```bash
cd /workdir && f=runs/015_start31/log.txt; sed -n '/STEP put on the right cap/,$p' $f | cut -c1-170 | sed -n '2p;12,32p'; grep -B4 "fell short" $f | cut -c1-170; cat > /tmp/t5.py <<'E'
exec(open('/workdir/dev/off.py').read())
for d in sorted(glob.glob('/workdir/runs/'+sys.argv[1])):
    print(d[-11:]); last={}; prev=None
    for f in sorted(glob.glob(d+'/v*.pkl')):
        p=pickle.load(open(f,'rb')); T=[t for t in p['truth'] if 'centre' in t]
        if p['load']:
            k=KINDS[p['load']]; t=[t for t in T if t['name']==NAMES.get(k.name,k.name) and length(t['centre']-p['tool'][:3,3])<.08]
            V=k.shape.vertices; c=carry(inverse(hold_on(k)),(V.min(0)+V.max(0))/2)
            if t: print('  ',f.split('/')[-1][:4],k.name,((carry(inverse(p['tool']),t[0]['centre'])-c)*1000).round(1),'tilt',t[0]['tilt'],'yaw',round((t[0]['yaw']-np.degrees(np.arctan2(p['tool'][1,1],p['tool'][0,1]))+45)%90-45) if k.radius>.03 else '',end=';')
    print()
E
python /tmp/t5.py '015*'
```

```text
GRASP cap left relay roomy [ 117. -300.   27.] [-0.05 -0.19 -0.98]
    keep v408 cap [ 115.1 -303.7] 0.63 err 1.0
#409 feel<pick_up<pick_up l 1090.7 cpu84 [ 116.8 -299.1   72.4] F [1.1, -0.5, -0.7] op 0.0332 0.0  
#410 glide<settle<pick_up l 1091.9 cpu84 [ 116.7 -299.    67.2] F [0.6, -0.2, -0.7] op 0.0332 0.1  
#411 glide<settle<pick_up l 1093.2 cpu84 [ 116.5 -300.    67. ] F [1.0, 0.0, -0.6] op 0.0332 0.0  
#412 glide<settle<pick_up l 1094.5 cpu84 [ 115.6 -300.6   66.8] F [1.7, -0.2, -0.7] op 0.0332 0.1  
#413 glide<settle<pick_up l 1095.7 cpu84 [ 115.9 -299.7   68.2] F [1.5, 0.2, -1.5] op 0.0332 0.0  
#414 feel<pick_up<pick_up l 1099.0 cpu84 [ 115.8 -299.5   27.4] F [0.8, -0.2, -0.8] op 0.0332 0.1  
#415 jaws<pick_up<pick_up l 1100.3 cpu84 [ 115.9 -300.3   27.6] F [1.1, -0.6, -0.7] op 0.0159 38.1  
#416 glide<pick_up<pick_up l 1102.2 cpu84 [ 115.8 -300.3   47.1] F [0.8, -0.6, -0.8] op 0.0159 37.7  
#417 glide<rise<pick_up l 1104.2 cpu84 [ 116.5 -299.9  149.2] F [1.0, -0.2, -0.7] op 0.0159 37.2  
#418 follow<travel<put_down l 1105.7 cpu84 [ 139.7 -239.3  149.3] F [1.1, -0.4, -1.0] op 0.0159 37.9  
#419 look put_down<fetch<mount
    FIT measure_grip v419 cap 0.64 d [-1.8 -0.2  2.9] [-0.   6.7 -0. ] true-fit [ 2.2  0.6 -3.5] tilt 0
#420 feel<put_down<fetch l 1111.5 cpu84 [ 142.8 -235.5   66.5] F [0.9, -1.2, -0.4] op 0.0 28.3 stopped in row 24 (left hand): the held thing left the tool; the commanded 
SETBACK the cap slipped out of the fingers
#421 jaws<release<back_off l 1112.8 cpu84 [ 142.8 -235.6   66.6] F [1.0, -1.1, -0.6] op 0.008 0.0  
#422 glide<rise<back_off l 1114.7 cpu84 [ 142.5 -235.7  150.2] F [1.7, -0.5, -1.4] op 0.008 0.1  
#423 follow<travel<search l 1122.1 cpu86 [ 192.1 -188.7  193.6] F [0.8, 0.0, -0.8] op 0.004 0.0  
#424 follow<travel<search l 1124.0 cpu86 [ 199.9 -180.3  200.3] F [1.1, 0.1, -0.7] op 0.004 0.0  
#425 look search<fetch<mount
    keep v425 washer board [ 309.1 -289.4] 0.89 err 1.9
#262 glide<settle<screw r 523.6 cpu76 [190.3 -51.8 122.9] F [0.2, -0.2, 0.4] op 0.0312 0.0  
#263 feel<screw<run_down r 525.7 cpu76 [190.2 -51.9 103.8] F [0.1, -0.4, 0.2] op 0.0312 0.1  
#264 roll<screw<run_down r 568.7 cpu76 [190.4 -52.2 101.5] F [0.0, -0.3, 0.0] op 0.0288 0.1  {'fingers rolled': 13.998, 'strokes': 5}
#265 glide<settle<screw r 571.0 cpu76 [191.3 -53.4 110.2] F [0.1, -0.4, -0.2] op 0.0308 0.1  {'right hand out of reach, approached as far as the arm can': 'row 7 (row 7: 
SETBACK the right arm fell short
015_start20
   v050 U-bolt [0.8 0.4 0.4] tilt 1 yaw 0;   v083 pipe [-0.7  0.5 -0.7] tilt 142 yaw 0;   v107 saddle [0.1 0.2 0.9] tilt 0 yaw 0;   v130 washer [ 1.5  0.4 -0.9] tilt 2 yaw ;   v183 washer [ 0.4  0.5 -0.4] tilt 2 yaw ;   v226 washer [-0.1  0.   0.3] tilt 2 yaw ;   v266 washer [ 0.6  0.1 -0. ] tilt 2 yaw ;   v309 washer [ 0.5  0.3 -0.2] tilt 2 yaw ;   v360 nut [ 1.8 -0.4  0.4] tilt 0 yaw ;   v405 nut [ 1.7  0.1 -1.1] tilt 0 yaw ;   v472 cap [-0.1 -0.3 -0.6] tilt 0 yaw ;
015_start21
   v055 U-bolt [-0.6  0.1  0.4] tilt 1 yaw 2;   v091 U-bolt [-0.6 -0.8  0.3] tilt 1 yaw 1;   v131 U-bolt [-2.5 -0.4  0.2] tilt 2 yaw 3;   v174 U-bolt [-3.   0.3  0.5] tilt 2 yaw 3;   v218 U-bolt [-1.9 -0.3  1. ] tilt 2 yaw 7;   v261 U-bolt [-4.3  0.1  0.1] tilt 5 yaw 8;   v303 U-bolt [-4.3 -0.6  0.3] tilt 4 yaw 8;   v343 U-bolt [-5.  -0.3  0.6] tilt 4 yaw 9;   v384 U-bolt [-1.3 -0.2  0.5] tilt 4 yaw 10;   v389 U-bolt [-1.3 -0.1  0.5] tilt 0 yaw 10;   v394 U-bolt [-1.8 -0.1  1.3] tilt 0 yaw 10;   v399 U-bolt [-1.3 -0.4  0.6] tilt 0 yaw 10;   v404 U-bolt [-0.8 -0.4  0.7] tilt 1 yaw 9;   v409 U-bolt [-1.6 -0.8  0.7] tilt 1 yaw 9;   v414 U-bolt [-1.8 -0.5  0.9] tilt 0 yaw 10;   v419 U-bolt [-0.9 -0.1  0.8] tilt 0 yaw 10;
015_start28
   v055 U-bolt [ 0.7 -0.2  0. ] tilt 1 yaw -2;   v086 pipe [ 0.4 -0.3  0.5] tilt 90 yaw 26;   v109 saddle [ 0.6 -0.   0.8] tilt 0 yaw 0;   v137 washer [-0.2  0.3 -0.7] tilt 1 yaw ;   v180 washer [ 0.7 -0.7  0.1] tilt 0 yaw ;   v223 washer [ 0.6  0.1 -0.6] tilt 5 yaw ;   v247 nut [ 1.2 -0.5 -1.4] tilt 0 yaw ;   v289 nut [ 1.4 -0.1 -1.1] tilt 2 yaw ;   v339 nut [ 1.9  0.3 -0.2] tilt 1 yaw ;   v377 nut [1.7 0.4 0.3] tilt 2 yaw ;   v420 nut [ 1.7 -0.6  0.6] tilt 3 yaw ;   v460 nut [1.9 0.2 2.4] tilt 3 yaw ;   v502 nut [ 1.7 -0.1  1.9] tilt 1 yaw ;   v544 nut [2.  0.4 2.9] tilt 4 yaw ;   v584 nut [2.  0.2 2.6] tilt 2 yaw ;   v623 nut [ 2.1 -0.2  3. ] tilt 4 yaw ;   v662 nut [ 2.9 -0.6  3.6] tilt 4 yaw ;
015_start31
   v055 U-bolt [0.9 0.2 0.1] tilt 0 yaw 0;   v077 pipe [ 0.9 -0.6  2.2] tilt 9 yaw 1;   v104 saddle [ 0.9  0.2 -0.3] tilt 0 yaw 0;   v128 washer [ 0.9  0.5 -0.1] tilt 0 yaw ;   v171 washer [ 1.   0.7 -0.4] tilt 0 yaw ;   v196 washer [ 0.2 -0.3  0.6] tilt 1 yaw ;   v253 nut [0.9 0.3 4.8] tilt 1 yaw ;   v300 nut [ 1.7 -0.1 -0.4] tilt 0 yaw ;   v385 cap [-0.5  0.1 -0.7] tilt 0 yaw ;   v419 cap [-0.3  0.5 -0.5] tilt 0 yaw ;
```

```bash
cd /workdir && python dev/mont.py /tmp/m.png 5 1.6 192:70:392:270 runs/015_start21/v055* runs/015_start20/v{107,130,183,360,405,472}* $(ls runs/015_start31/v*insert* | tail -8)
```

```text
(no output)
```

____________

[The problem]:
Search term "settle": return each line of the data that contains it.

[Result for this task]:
#410 glide<settle<pick_up l 1091.9 cpu84 [ 116.7 -299.    67.2] F [0.6, -0.2, -0.7] op 0.0332 0.1  
#411 glide<settle<pick_up l 1093.2 cpu84 [ 116.5 -300.    67. ] F [1.0, 0.0, -0.6] op 0.0332 0.0  
#412 glide<settle<pick_up l 1094.5 cpu84 [ 115.6 -300.6   66.8] F [1.7, -0.2, -0.7] op 0.0332 0.1  
#413 glide<settle<pick_up l 1095.7 cpu84 [ 115.9 -299.7   68.2] F [1.5, 0.2, -1.5] op 0.0332 0.0  
#262 glide<settle<screw r 523.6 cpu76 [190.3 -51.8 122.9] F [0.2, -0.2, 0.4] op 0.0312 0.0  
#265 glide<settle<screw r 571.0 cpu76 [191.3 -53.4 110.2] F [0.1, -0.4, -0.2] op 0.0308 0.1  {'right hand out of reach, approached as far as the arm can': 'row 7 (row 7: 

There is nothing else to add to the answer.